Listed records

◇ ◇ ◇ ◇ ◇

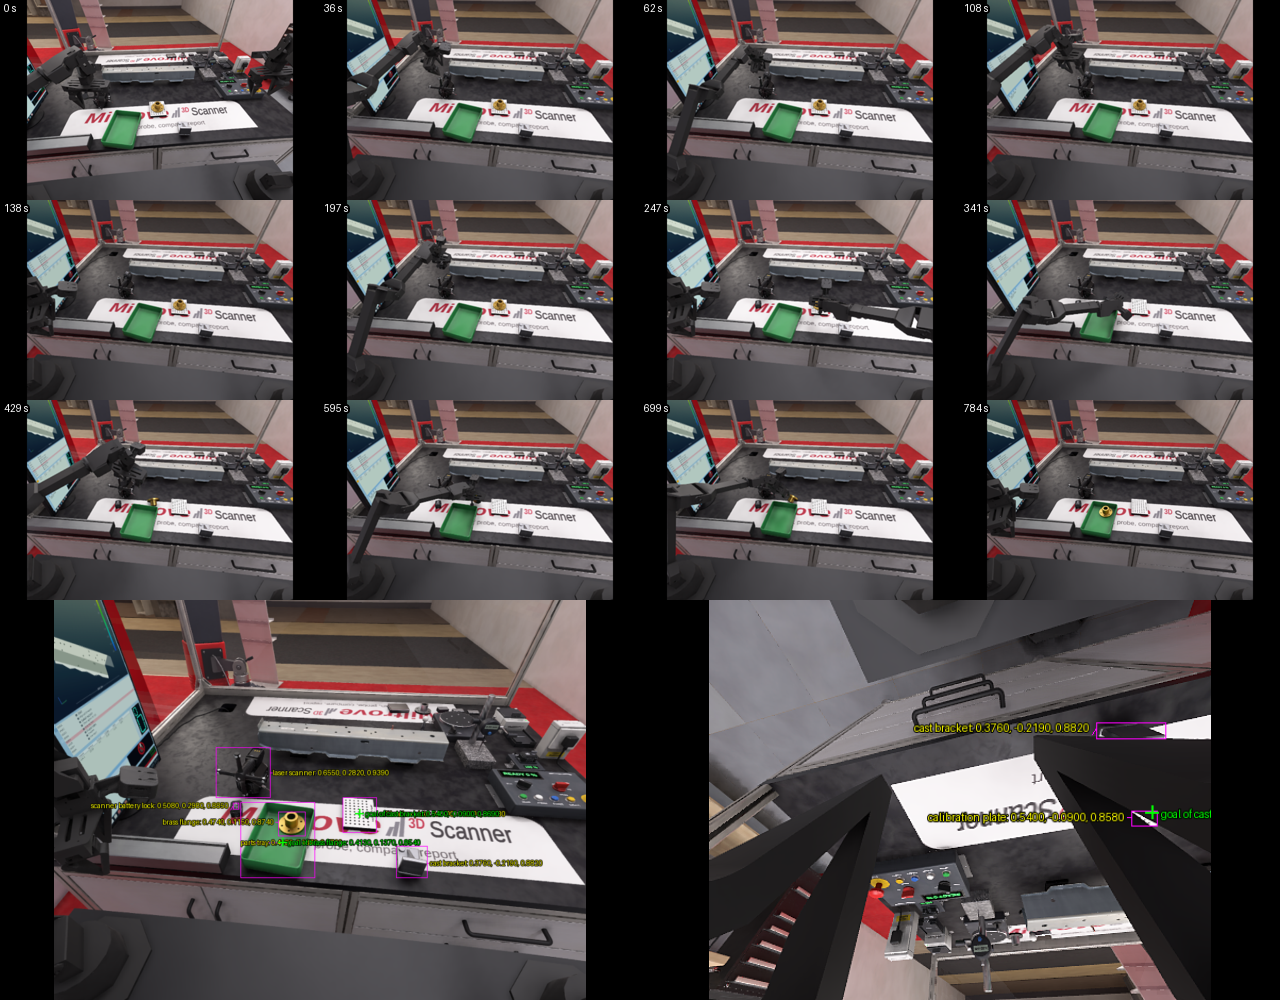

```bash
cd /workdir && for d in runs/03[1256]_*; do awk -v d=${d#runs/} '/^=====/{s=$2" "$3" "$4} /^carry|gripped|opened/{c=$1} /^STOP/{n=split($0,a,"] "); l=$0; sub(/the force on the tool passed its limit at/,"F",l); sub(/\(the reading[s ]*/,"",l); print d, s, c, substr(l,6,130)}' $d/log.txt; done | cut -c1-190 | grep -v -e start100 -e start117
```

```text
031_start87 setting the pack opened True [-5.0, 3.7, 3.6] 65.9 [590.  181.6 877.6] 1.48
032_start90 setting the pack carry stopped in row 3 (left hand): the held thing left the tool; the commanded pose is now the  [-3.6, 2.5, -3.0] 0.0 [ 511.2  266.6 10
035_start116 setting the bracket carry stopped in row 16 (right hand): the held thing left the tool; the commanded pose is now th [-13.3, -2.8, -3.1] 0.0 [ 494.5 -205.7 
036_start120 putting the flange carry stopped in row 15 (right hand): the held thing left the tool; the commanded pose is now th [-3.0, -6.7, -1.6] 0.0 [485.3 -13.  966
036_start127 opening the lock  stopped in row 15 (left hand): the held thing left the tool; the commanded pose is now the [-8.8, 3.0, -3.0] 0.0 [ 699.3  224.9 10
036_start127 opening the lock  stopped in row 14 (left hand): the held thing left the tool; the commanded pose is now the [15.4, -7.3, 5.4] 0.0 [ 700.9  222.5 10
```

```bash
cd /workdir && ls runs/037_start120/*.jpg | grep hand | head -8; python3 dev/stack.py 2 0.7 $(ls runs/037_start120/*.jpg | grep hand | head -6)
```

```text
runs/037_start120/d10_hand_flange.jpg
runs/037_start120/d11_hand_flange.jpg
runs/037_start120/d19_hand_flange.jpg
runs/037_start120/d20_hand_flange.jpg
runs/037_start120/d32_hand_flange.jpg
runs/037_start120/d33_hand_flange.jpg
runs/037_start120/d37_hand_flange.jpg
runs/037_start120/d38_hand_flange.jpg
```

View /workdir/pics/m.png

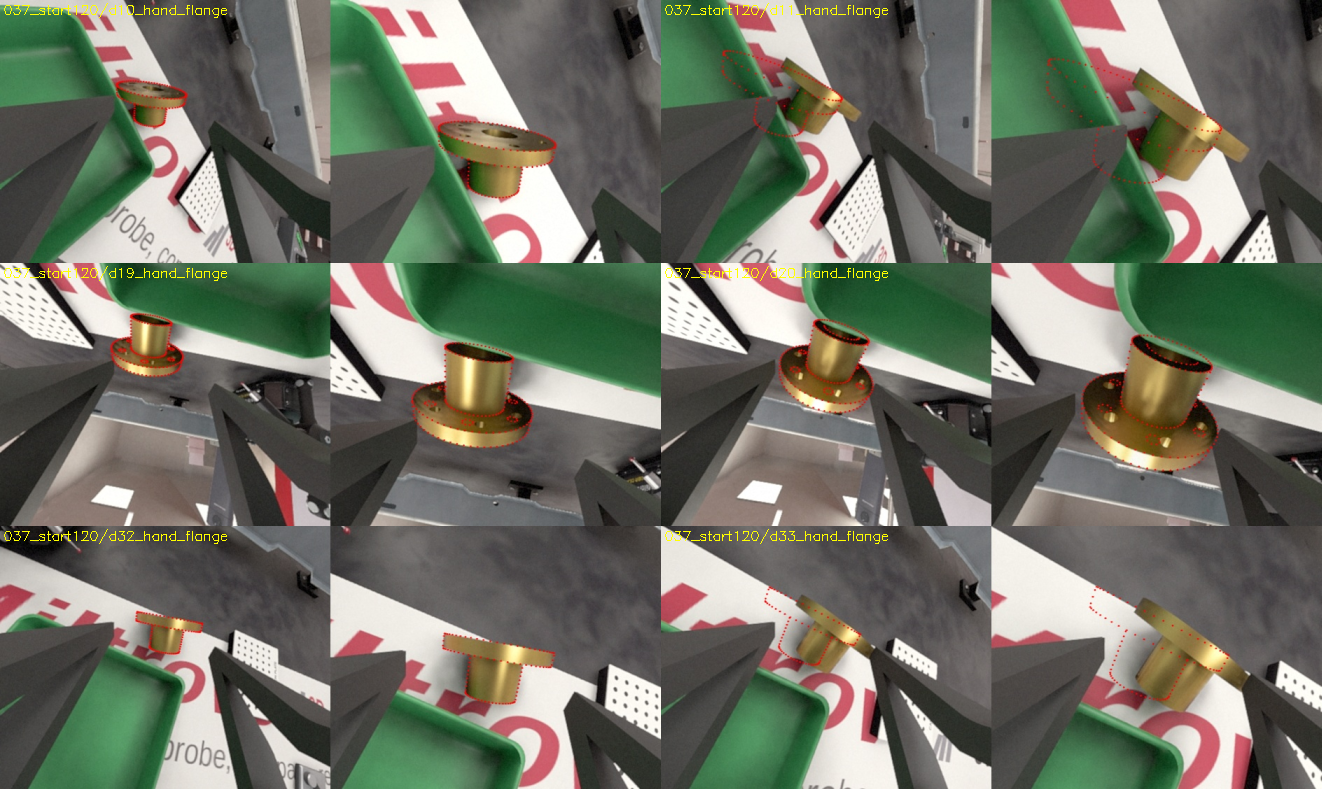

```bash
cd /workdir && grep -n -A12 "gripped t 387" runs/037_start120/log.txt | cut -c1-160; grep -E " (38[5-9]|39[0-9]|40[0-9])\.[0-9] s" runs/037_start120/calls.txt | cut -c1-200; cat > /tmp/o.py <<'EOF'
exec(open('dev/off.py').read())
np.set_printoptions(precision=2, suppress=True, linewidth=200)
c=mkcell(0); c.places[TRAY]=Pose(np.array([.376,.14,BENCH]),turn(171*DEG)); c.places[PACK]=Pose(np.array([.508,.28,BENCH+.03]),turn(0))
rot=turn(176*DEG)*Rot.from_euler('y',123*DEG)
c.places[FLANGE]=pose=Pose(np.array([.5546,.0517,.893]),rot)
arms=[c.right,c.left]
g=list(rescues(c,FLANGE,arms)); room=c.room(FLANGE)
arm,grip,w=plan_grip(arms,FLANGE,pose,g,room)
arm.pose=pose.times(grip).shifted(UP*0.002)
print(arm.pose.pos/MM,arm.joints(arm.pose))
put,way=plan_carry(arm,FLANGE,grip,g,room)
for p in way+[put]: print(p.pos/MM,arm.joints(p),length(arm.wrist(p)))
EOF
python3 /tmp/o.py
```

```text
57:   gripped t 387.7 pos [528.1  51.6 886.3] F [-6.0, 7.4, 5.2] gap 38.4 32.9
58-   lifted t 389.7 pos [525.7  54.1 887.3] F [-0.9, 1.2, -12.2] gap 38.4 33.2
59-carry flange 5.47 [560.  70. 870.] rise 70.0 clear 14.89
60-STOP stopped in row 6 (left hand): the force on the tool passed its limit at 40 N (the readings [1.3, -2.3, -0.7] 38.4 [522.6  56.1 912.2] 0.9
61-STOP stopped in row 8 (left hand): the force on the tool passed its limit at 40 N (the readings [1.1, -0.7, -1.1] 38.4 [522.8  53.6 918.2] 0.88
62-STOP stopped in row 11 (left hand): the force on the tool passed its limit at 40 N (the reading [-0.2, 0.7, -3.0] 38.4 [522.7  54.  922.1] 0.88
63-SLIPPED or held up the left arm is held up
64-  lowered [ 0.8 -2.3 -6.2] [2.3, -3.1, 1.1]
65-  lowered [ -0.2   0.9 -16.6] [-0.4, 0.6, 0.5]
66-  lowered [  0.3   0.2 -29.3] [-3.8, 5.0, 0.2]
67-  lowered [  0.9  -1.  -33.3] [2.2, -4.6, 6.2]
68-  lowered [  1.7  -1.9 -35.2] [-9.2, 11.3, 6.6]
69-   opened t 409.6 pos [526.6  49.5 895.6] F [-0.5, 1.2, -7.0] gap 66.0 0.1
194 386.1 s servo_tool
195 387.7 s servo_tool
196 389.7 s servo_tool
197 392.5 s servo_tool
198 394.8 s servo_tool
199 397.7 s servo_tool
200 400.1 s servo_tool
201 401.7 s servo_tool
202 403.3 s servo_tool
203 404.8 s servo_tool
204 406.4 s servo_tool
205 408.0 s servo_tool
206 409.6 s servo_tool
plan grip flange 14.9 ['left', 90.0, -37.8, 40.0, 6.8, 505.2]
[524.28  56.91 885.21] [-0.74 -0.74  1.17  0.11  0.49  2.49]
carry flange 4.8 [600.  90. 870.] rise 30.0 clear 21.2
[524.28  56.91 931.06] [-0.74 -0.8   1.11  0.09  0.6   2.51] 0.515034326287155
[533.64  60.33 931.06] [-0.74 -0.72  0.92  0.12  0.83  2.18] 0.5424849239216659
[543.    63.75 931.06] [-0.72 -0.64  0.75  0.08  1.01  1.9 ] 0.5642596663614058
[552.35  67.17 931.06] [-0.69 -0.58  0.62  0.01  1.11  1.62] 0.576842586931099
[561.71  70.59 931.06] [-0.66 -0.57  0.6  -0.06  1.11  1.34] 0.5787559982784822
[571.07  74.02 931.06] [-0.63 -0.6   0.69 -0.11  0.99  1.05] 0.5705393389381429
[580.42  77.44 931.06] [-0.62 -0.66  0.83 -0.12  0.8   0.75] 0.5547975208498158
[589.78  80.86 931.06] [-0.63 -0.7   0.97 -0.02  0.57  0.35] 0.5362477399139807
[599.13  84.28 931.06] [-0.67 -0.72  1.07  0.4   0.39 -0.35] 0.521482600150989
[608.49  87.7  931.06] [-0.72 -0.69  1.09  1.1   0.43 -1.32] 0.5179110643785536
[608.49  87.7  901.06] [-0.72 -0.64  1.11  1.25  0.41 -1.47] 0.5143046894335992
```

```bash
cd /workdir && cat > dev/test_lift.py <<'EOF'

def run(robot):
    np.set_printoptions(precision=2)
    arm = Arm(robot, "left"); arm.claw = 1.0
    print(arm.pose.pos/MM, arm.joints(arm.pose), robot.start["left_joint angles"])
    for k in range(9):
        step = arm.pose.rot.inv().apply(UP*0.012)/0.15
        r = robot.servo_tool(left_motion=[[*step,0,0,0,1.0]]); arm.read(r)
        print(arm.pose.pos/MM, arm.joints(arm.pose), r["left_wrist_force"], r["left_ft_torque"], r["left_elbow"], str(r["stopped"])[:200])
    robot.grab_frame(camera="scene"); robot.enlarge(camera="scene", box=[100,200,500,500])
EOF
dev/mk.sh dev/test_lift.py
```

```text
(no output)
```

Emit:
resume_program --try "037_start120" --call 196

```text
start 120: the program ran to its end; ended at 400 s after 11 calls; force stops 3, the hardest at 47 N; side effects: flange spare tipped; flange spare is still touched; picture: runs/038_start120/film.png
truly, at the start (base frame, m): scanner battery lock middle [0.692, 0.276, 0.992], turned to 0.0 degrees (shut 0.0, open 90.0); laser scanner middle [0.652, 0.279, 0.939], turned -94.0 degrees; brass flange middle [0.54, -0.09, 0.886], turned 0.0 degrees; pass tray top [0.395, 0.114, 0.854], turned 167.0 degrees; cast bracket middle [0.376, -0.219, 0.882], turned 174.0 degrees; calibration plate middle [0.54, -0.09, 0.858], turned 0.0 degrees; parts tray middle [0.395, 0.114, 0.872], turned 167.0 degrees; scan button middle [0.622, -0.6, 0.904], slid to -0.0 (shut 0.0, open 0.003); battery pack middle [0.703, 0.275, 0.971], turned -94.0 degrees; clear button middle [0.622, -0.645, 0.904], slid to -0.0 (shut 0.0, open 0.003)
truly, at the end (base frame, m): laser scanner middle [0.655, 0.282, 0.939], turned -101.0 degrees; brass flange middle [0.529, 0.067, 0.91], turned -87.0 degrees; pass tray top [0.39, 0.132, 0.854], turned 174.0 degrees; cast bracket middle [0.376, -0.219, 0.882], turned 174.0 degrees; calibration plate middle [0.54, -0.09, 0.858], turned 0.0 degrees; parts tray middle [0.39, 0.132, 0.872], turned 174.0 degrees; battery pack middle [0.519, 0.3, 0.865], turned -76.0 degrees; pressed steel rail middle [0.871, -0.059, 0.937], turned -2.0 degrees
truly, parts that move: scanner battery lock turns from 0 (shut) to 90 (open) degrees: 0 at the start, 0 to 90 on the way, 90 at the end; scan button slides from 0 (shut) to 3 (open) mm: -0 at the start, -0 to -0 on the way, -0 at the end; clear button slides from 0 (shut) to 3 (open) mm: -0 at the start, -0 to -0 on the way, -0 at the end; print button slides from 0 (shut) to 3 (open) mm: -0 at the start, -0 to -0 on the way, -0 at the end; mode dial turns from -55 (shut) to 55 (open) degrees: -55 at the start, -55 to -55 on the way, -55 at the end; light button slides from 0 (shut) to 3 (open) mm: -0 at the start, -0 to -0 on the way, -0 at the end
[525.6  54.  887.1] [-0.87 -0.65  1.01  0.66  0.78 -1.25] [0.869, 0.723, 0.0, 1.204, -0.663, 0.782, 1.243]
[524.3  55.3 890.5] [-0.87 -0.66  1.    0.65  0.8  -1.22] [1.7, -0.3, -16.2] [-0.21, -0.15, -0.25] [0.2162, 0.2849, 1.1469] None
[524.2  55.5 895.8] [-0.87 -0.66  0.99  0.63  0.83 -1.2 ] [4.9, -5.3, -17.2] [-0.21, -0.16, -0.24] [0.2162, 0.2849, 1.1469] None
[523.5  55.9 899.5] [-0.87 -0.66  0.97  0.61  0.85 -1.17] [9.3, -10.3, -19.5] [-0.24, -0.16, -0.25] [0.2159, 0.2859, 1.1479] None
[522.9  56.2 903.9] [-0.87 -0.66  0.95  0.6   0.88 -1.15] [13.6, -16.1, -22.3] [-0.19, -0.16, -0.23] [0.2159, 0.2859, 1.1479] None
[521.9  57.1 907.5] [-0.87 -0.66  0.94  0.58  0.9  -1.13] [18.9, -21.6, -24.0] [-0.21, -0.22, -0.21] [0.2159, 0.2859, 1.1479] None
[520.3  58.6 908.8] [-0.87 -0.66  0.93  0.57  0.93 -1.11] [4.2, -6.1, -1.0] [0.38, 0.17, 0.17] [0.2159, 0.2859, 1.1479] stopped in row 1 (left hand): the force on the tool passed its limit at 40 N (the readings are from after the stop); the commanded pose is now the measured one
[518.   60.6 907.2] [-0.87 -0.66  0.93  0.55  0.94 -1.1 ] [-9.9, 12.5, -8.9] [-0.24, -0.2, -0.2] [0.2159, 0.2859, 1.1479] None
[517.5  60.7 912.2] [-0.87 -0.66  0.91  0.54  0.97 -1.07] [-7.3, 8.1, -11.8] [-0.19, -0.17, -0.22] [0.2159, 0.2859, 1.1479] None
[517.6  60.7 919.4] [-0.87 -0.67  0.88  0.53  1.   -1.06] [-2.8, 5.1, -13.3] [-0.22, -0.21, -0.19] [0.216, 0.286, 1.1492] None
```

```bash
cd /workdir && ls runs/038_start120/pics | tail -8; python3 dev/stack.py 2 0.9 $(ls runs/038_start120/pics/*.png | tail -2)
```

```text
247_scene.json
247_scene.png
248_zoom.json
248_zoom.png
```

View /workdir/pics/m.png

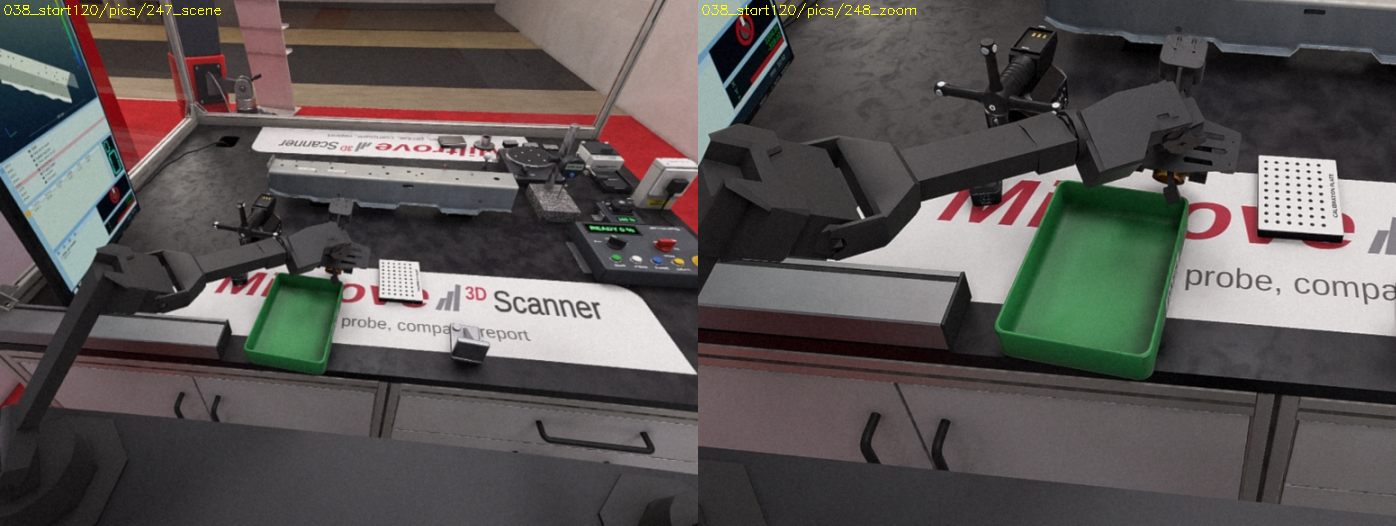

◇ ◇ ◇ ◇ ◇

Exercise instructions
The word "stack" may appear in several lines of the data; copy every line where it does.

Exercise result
cd /workdir && ls runs/037_start120/*.jpg | grep hand | head -8; python3 dev/stack.py 2 0.7 $(ls runs/037_start120/*.jpg | grep hand | head -6)
cd /workdir && ls runs/038_start120/pics | tail -8; python3 dev/stack.py 2 0.9 $(ls runs/038_start120/pics/*.png | tail -2)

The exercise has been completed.